Governments around the world are increasingly leading the scale up of economic inclusion interventions. Government-led programs featured in the SEI report cover 95 percent of beneficiaries. As these programs evolve, they tend to build on large-scale anti-poverty programs, often already focused on safety nets, livelihood and jobs, and financial inclusion efforts. Common interventions include a combination of cash or in-kind transfers, skills training or coaching, access to finance, and linkages to market support.

Leveraging existing systems to scale up program delivery: Recent years have seen a strong increase in financing and coverage of social protection programs across the world. As countries expand the coverage and financing of this form of social protection, the approach of safety nets–plus and cash-plus are gaining prominence, the “plus” indicating the potential to complement cash with additional inputs such as coaching, training and access to financial services, as well as innovations to link to other sectors, such as agriculture.

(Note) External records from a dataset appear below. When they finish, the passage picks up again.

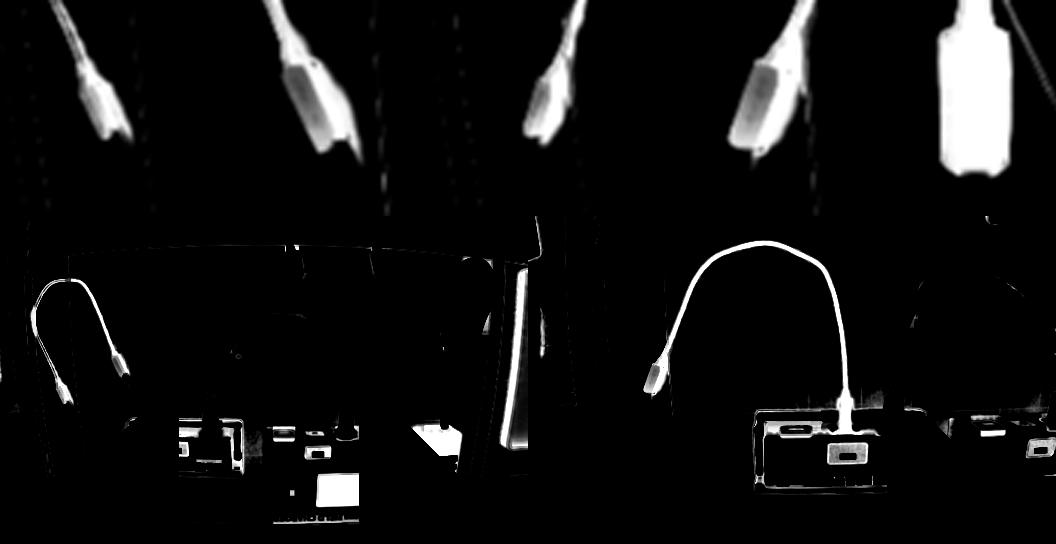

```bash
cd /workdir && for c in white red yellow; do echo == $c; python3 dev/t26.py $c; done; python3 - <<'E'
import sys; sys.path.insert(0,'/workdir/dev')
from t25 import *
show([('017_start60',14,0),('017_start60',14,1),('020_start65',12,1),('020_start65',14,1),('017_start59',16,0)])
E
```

Economic inclusion is a key driver of the social safety nets–plus agenda, demonstrating promise to strengthen program impacts and cost effectiveness by leveraging existing systems, social registries and digital delivery platforms.

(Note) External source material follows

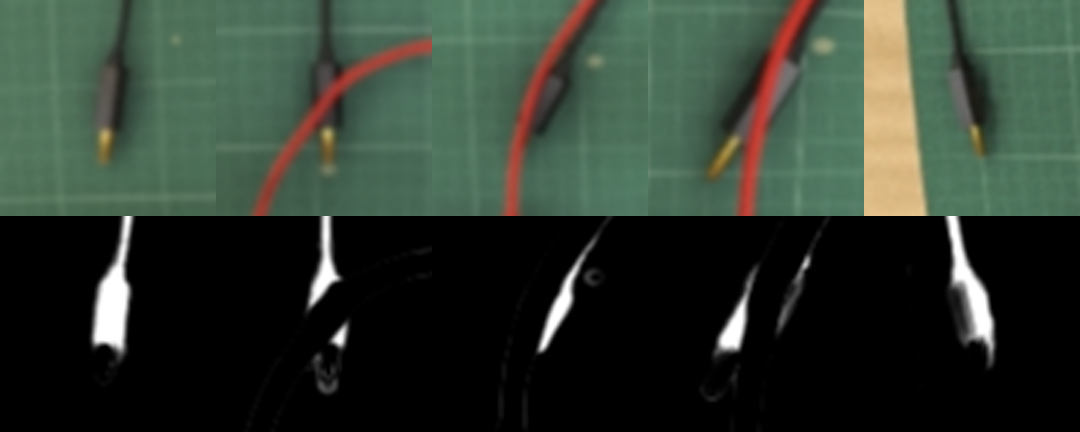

Women are being prioritized in economic inclusion interventions: Governments are increasingly adapting interventions based on the needs of specific vulnerable stakeholder groups, including disenfranchised women. The report reveals that women’s economic empowerment has been a key driver of economic inclusion programming, with nearly 90 percent of programs surveyed having a gender focus. Multi-dimensional economic inclusion packages are well-positioned to support women to address the plurality of COVID-19 related impacts and, with intentional design, hold the potential to transform the lives of poor women. This is especially encouraging since COVID-19 has served to highlight and exacerbate gender-based inequalities, with women overrepresented in sectors and occupations that are most affected, such as education, retail, travel, leisure, hospitality, and domestic services. Lessons from previous crises highlight declining opportunities for women, de-prioritization of female health services, and increased gender-based violence, and the pressing need to ensure that recovery is equitable and inclusive, so this finding provides a glimpse of hope of levelling the field.

Sustainable Development Inclusive Design COVID-19 Global Economic Imbalances Future of Economic Progress
Women are being prioritized in economic inclusion interventions. Image: Partnership for Economic Inclusion (PEI)

More evidence is needed to understand program impacts and cost effectiveness: Given anticipated program innovations and ongoing research, the economic inclusion knowledge base is set to grow. The report identifies a promising and potentially sustained set of impacts across a wide range of outcomes. A new wave of learning and evaluations will likely focus on government programs at scale and will help isolate the mechanisms of impact across entry points for scale and different groups.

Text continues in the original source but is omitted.